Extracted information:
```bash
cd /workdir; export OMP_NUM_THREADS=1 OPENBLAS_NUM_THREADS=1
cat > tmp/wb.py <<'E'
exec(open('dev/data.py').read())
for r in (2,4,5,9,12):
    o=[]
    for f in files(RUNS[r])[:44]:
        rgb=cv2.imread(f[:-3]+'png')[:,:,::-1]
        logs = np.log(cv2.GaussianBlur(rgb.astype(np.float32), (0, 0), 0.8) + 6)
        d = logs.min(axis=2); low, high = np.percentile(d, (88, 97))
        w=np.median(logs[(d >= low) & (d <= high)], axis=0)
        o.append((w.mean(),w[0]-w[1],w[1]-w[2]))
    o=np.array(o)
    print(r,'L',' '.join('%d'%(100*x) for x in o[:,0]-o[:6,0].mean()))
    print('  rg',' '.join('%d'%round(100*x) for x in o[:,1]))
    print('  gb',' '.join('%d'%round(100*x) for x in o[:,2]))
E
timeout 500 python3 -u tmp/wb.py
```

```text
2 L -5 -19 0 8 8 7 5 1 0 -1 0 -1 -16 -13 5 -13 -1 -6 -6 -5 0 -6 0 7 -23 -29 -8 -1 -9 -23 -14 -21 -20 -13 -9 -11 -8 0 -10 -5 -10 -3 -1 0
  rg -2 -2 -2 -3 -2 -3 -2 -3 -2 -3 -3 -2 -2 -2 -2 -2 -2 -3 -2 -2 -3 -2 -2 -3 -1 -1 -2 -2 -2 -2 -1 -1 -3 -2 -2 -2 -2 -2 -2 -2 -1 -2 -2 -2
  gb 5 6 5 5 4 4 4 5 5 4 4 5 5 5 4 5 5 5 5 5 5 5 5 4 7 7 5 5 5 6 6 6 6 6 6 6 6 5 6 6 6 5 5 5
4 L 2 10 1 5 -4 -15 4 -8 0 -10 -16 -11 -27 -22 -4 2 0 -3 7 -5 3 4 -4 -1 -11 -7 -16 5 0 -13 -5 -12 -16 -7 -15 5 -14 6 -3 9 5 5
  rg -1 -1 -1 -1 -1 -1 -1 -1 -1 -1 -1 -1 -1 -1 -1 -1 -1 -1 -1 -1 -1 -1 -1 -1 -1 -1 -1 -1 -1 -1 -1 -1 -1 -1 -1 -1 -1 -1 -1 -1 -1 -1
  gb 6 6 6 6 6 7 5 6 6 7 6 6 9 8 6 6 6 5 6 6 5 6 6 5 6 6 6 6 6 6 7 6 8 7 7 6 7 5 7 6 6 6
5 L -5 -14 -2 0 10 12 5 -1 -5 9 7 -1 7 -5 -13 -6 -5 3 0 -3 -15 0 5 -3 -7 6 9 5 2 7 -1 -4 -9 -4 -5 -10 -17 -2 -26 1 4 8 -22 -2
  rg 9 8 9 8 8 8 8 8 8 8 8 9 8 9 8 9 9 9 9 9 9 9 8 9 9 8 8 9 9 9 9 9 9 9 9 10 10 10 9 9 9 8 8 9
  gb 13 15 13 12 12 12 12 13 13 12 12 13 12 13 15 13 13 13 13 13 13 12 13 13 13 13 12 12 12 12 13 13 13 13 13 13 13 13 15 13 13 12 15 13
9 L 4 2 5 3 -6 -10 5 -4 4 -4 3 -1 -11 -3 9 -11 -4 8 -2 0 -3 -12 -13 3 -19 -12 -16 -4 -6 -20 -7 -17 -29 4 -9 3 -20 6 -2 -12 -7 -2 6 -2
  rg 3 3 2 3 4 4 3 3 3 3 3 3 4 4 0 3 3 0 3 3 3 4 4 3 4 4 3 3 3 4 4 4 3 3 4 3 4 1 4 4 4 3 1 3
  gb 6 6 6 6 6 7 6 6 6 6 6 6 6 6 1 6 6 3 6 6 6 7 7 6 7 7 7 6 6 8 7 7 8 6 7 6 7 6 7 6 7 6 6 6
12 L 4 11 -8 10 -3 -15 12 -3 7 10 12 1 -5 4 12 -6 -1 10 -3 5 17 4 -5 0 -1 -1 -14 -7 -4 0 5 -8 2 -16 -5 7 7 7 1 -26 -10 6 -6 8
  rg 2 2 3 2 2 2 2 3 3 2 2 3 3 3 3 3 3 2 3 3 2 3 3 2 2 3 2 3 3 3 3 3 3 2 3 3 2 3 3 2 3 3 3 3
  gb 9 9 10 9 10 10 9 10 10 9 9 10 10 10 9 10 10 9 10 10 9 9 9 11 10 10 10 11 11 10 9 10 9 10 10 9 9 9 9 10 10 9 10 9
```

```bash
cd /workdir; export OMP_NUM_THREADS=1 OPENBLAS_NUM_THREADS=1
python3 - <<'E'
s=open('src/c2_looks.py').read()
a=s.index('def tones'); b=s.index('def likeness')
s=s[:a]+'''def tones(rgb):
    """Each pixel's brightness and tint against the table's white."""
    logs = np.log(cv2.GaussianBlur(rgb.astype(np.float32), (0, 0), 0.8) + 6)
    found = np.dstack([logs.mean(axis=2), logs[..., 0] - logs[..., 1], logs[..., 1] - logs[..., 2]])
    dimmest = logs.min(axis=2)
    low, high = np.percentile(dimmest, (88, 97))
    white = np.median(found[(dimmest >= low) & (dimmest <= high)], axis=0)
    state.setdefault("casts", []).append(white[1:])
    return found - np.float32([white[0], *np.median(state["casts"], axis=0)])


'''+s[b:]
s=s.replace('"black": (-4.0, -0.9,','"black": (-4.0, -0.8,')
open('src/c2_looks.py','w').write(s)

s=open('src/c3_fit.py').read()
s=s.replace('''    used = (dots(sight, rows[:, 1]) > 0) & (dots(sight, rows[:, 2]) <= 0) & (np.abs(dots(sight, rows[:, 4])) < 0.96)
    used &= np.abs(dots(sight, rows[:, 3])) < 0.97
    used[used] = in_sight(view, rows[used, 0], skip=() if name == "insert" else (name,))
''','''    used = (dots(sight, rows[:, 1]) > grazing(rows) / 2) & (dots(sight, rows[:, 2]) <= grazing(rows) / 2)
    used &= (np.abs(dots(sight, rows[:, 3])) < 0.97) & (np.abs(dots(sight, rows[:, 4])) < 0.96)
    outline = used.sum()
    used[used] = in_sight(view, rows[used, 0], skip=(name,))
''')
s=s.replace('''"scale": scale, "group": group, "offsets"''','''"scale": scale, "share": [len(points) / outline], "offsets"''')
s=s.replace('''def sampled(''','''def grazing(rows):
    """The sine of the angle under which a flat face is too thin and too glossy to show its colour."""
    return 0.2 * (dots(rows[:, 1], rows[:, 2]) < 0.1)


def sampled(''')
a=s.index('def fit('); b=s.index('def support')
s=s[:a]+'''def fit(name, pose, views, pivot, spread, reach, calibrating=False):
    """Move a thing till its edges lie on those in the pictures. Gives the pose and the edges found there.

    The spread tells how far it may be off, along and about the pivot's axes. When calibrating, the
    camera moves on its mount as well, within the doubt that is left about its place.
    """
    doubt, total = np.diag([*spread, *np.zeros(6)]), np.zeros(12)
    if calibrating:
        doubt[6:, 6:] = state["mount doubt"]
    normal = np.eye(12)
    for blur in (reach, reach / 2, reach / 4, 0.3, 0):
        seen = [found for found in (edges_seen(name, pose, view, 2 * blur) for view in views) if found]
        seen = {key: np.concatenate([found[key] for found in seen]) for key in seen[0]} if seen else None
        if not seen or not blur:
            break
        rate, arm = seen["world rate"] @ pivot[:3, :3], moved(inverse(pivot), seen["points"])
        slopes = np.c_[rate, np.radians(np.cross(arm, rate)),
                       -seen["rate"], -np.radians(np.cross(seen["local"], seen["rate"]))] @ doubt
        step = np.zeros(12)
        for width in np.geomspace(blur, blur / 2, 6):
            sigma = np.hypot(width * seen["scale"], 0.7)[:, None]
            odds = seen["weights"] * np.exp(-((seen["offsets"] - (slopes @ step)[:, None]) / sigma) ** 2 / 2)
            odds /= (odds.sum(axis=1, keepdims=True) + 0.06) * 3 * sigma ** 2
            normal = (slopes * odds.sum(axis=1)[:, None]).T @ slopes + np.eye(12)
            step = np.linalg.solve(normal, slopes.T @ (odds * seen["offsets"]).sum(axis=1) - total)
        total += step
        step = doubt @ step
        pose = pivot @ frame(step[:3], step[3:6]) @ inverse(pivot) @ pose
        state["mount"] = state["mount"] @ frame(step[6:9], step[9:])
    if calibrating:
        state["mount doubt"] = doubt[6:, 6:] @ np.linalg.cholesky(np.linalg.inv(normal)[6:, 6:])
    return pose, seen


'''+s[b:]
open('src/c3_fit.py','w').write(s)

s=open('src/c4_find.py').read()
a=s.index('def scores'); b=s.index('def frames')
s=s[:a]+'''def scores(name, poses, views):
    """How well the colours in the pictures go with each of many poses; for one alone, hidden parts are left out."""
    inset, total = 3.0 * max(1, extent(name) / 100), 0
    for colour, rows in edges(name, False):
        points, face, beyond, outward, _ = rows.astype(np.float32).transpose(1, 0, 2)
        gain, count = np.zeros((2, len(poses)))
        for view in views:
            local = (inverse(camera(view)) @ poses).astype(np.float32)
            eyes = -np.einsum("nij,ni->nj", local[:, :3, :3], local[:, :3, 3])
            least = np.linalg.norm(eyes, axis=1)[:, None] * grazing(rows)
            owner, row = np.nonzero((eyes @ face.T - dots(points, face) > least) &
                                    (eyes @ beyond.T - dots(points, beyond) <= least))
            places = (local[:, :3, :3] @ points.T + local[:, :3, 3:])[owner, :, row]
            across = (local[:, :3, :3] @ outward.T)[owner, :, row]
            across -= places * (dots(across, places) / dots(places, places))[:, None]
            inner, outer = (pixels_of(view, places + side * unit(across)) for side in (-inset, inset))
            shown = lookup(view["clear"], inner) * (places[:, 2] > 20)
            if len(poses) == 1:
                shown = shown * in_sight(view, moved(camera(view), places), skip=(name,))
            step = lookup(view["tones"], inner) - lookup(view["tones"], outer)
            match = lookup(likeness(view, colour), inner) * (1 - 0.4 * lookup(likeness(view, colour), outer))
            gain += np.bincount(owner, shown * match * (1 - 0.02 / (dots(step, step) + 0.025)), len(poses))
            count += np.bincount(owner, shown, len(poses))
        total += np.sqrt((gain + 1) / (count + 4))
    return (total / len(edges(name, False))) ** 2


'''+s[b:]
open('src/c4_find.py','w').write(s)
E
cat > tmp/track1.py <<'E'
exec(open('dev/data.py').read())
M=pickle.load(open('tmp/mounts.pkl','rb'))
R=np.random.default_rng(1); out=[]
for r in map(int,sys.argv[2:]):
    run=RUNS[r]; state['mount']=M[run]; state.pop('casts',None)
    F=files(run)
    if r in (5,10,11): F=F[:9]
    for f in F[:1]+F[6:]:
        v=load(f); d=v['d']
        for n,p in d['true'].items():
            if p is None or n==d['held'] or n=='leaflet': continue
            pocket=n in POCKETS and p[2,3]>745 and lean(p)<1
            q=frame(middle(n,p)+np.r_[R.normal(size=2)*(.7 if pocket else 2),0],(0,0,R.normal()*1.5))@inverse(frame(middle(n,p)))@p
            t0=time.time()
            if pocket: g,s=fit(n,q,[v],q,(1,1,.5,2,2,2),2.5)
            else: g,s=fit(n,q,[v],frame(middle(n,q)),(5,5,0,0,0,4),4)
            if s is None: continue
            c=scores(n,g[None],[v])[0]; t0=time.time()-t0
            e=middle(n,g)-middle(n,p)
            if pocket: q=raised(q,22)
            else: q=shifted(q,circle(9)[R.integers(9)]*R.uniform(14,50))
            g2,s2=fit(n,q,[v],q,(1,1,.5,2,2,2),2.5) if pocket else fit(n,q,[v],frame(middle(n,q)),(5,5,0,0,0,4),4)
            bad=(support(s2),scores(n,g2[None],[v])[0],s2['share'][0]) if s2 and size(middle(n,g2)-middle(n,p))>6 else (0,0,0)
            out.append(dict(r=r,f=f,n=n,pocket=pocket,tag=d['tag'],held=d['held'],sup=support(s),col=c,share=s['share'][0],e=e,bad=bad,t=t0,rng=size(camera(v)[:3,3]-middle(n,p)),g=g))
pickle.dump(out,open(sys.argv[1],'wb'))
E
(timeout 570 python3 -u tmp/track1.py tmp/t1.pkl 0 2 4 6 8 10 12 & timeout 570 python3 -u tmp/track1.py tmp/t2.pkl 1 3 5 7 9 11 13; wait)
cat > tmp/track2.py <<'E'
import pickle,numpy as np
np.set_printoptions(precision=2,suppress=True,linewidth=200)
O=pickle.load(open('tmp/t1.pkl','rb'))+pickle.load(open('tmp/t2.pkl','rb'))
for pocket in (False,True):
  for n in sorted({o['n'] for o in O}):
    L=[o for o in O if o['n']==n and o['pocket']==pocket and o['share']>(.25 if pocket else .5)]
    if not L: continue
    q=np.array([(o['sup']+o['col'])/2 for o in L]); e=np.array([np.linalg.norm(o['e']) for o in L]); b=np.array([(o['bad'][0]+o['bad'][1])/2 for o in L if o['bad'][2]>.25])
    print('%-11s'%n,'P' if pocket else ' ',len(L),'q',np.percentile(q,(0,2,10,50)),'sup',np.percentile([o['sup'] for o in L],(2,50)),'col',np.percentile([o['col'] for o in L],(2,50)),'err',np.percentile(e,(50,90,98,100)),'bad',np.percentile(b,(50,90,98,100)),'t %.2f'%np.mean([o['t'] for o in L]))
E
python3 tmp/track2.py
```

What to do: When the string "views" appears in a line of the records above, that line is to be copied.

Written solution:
s=s[:a]+'''def fit(name, pose, views, pivot, spread, reach, calibrating=False):
        seen = [found for found in (edges_seen(name, pose, view, 2 * blur) for view in views) if found]
s=s[:a]+'''def scores(name, poses, views):
        for view in views:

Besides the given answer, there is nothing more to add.